During the term of each wholesale power contract, each member distribution cooperative will not, without obtaining our written consent, take or permit to be taken any steps for reorganization or dissolution, consolidation with or merger into any corporation, or the sale, lease or transfer of all or a substantial portion of its assets. We will not, however, unreasonably withhold our consent to any reorganization, dissolution, consolidation, merger or sale, lease or transfer of assets. In addition, we will not withhold or condition our consent if the transaction would not (1) increase rates to our other member distribution cooperatives, (2) impair our ability to repay our indebtedness or any other obligation, or (3) affect our system performance in any material way. Despite these restrictions, a member distribution cooperative may reorganize or dissolve, consolidate with or merge into any corporation, or sell, lease or transfer a substantial portion of its assets without our consent if it:
| | pays the portion of our indebtedness or other obligations as we determine, and |
| | complies with reasonable terms and conditions that we may require to eliminate any adverse effects on the rates of our other member distribution cooperatives, or to provide assurance that we will have the ability to repay our indebtedness and abide by our other obligations. |
We are considering a restructuring of our relationships with our member distribution cooperatives. See Potential Reorganization above.

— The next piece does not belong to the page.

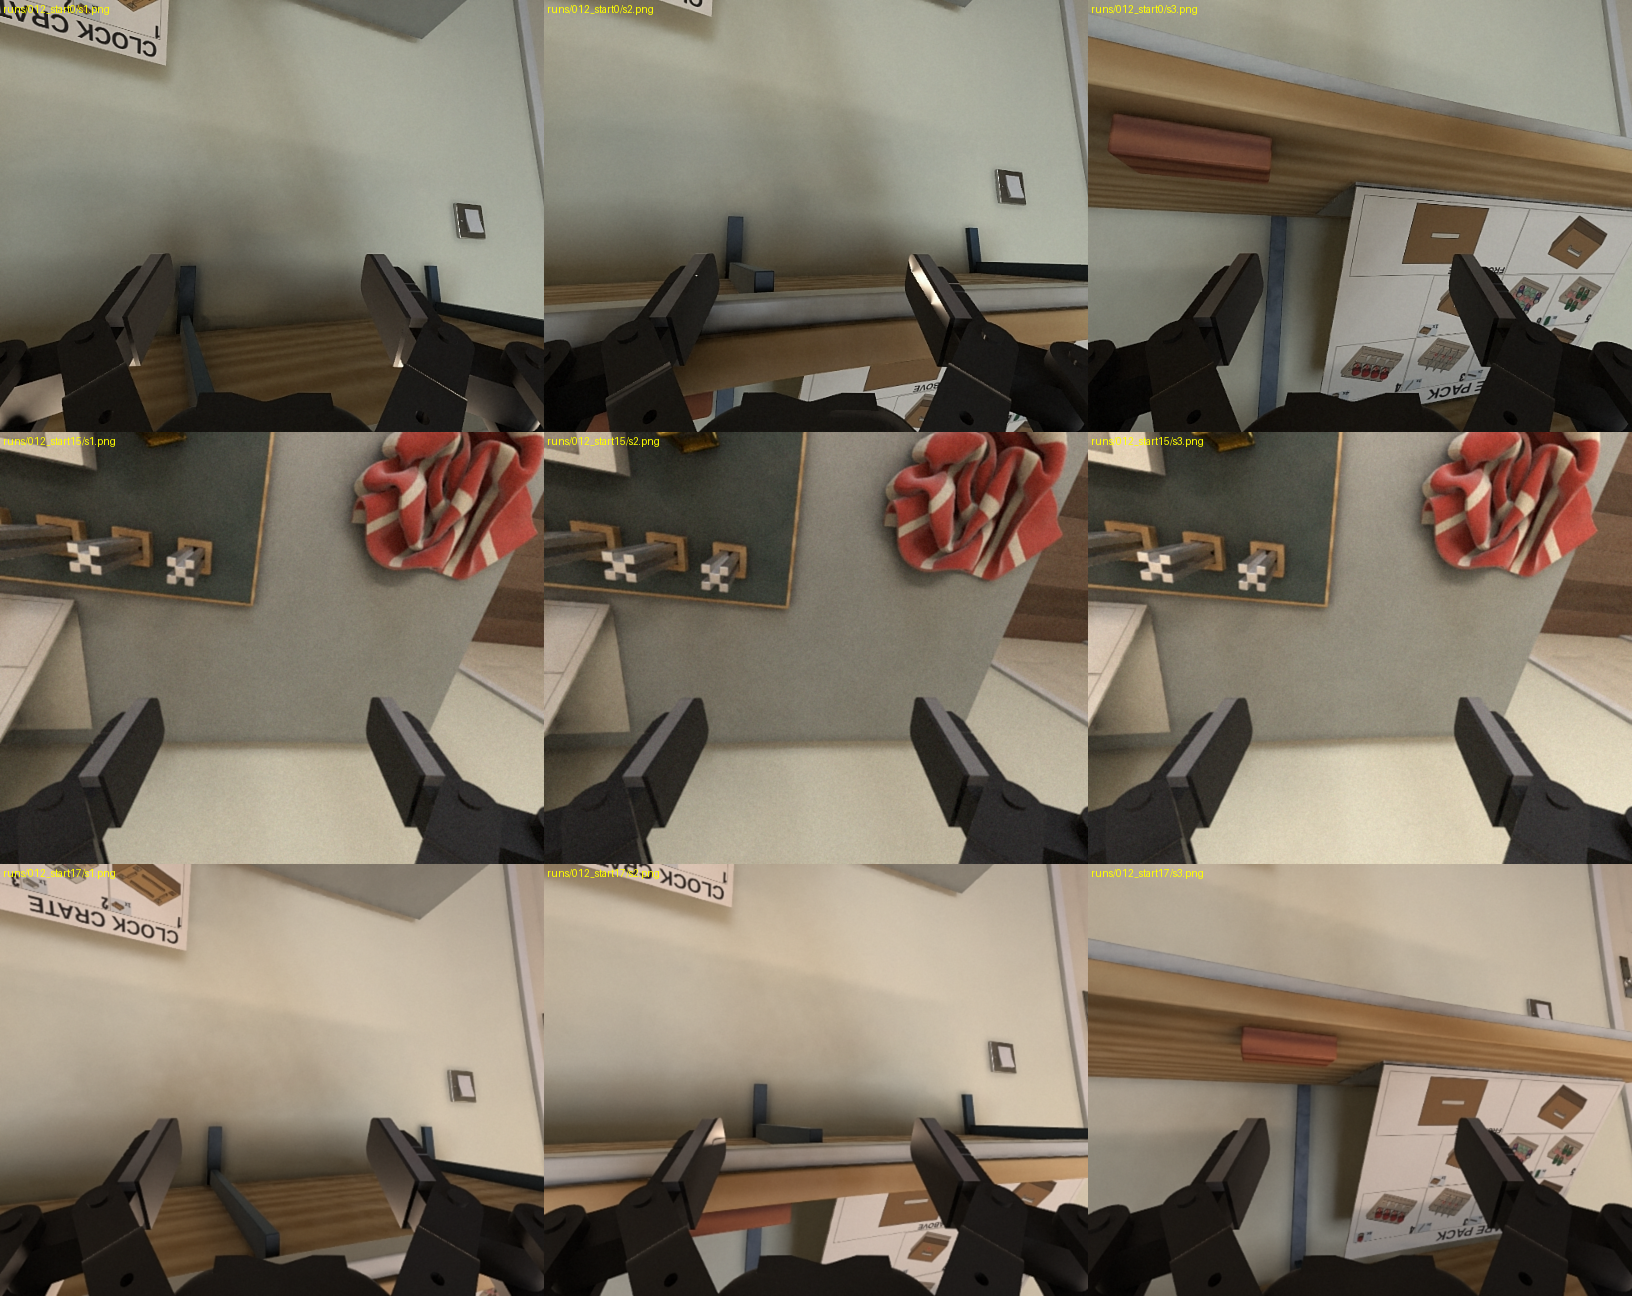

Northern Virginia Electric Cooperative
Over the past several years, we had been in discussions with Northern Virginia Electric Cooperative (NOVEC), our largest member distribution cooperative, about changing the nature of its wholesale power contract with us from an all-requirements contract to a partial-requirements contract. See Member Distribution CooperativesWholesale Power Contracts. In prior years, NOVEC has stated that it may bring an action before FERC or the Virginia State Corporation Commission (VSCC) to reform the contract along these terms if we did not reach mutually agreeable modifications to the contract. NOVEC has never sought, however, to be relieved from its obligations relating to our existing generating facilities, including debt service and other costs related or allocable to these facilities.
In January 2005, NOVEC intervened in our New Dominion proceedings at FERC. See Legal Proceedings FERC Proceedings Related to Potential Reorganization in Item 3.
While we cannot predict the ultimate resolution of this matter, we will not amend or modify the wholesale power contract in any way that could adversely affect our financial condition or our other member distribution cooperatives.
TEC
TEC was formed in 2001 for the primary purpose of purchasing from us, to sell in the market, power that is not needed to meet the actual needs of our member distribution cooperatives, acquiring natural gas and forward purchase contracts to hedge the price of natural gas to supply our combustion turbine facilities, and taking advantage of other power-related trading opportunities in the market which will help lower our member distribution cooperatives costs. TEC does not engage in speculative trading.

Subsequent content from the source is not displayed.